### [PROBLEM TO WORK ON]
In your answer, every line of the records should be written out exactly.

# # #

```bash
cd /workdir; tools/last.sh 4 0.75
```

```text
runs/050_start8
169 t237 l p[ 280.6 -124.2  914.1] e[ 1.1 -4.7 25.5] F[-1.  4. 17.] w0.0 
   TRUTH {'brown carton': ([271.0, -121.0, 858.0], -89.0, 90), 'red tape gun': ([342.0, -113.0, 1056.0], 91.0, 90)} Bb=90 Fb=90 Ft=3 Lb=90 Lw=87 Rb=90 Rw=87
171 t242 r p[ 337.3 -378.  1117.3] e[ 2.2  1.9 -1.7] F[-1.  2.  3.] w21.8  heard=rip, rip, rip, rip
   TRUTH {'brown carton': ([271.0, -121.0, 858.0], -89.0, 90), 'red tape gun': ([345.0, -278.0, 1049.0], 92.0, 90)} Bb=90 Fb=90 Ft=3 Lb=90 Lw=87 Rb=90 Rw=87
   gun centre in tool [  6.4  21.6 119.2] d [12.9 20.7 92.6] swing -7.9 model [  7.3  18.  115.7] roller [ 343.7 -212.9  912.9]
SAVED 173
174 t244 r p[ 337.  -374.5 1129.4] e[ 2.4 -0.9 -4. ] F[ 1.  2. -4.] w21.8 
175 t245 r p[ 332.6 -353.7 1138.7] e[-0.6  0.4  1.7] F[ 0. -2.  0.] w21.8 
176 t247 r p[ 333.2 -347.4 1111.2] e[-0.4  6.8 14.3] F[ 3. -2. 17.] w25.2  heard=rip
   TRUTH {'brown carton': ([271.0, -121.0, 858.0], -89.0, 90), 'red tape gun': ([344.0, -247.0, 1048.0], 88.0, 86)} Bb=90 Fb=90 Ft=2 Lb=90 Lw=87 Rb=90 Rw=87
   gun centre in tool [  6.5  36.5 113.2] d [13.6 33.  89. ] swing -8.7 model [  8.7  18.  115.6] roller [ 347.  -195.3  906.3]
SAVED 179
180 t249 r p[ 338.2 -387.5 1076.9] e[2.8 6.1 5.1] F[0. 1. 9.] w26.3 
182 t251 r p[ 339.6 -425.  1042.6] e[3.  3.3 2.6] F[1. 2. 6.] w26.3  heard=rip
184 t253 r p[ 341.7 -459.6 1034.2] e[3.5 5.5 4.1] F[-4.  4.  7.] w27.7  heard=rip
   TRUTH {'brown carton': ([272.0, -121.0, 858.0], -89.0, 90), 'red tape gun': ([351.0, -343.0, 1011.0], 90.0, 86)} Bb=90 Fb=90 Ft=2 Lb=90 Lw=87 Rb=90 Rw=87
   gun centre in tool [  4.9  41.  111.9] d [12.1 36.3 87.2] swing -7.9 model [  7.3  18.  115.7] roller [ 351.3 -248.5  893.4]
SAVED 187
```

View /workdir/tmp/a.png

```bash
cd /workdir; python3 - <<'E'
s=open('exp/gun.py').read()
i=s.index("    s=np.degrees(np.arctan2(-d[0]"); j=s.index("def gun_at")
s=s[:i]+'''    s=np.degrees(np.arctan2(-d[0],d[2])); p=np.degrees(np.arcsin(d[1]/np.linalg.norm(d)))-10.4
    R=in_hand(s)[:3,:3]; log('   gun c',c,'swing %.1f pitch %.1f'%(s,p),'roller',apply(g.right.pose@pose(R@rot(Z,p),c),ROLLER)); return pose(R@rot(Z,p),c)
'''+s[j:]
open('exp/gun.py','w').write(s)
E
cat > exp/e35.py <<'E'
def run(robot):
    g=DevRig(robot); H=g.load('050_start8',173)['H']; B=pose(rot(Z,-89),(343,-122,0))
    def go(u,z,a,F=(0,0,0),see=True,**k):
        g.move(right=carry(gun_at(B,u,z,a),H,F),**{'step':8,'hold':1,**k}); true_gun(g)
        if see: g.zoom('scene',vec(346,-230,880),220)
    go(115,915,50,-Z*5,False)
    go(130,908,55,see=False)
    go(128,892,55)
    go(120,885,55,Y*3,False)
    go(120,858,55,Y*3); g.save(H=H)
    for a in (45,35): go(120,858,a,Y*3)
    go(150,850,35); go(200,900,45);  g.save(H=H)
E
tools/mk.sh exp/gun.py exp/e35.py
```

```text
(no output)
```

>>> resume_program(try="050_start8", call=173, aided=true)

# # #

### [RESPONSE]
```bash
cd /workdir; tools/last.sh 4 0.75
```

```text
runs/050_start8
169 t237 l p[ 280.6 -124.2  914.1] e[ 1.1 -4.7 25.5] F[-1.  4. 17.] w0.0 
   TRUTH {'brown carton': ([271.0, -121.0, 858.0], -89.0, 90), 'red tape gun': ([342.0, -113.0, 1056.0], 91.0, 90)} Bb=90 Fb=90 Ft=3 Lb=90 Lw=87 Rb=90 Rw=87
171 t242 r p[ 337.3 -378.  1117.3] e[ 2.2  1.9 -1.7] F[-1.  2.  3.] w21.8  heard=rip, rip, rip, rip
   TRUTH {'brown carton': ([271.0, -121.0, 858.0], -89.0, 90), 'red tape gun': ([345.0, -278.0, 1049.0], 92.0, 90)} Bb=90 Fb=90 Ft=3 Lb=90 Lw=87 Rb=90 Rw=87
   gun centre in tool [  6.4  21.6 119.2] d [12.9 20.7 92.6] swing -7.9 model [  7.3  18.  115.7] roller [ 343.7 -212.9  912.9]
SAVED 173
174 t244 r p[ 337.  -374.5 1129.4] e[ 2.4 -0.9 -4. ] F[ 1.  2. -4.] w21.8 
175 t245 r p[ 332.6 -353.7 1138.7] e[-0.6  0.4  1.7] F[ 0. -2.  0.] w21.8 
176 t247 r p[ 333.2 -347.4 1111.2] e[-0.4  6.8 14.3] F[ 3. -2. 17.] w25.2  heard=rip
   TRUTH {'brown carton': ([271.0, -121.0, 858.0], -89.0, 90), 'red tape gun': ([344.0, -247.0, 1048.0], 88.0, 86)} Bb=90 Fb=90 Ft=2 Lb=90 Lw=87 Rb=90 Rw=87
   gun centre in tool [  6.5  36.5 113.2] d [13.6 33.  89. ] swing -8.7 model [  8.7  18.  115.6] roller [ 347.  -195.3  906.3]
SAVED 179
180 t249 r p[ 338.2 -387.5 1076.9] e[2.8 6.1 5.1] F[0. 1. 9.] w26.3 
182 t251 r p[ 339.6 -425.  1042.6] e[3.  3.3 2.6] F[1. 2. 6.] w26.3  heard=rip
184 t253 r p[ 341.7 -459.6 1034.2] e[3.5 5.5 4.1] F[-4.  4.  7.] w27.7  heard=rip
   TRUTH {'brown carton': ([272.0, -121.0, 858.0], -89.0, 90), 'red tape gun': ([351.0, -343.0, 1011.0], 90.0, 86)} Bb=90 Fb=90 Ft=2 Lb=90 Lw=87 Rb=90 Rw=87
   gun centre in tool [  4.9  41.  111.9] d [12.1 36.3 87.2] swing -7.9 model [  7.3  18.  115.7] roller [ 351.3 -248.5  893.4]
SAVED 187
```

View /workdir/tmp/a.png

```bash
cd /workdir; python3 - <<'E'
s=open('exp/gun.py').read()
i=s.index("    s=np.degrees(np.arctan2(-d[0]"); j=s.index("def gun_at")
s=s[:i]+'''    s=np.degrees(np.arctan2(-d[0],d[2])); p=np.degrees(np.arcsin(d[1]/np.linalg.norm(d)))-10.4
    R=in_hand(s)[:3,:3]; log('   gun c',c,'swing %.1f pitch %.1f'%(s,p),'roller',apply(g.right.pose@pose(R@rot(Z,p),c),ROLLER)); return pose(R@rot(Z,p),c)
'''+s[j:]
open('exp/gun.py','w').write(s)
E
cat > exp/e35.py <<'E'
def run(robot):
    g=DevRig(robot); H=g.load('050_start8',173)['H']; B=pose(rot(Z,-89),(343,-122,0))
    def go(u,z,a,F=(0,0,0),see=True,**k):
        g.move(right=carry(gun_at(B,u,z,a),H,F),**{'step':8,'hold':1,**k}); true_gun(g)
        if see: g.zoom('scene',vec(346,-230,880),220)
    go(115,915,50,-Z*5,False)
    go(130,908,55,see=False)
    go(128,892,55)
    go(120,885,55,Y*3,False)
    go(120,858,55,Y*3); g.save(H=H)
    for a in (45,35): go(120,858,a,Y*3)
    go(150,850,35); go(200,900,45);  g.save(H=H)
E
tools/mk.sh exp/gun.py exp/e35.py
```

```text
(no output)
```

>>> resume_program(try="050_start8", call=173, aided=true)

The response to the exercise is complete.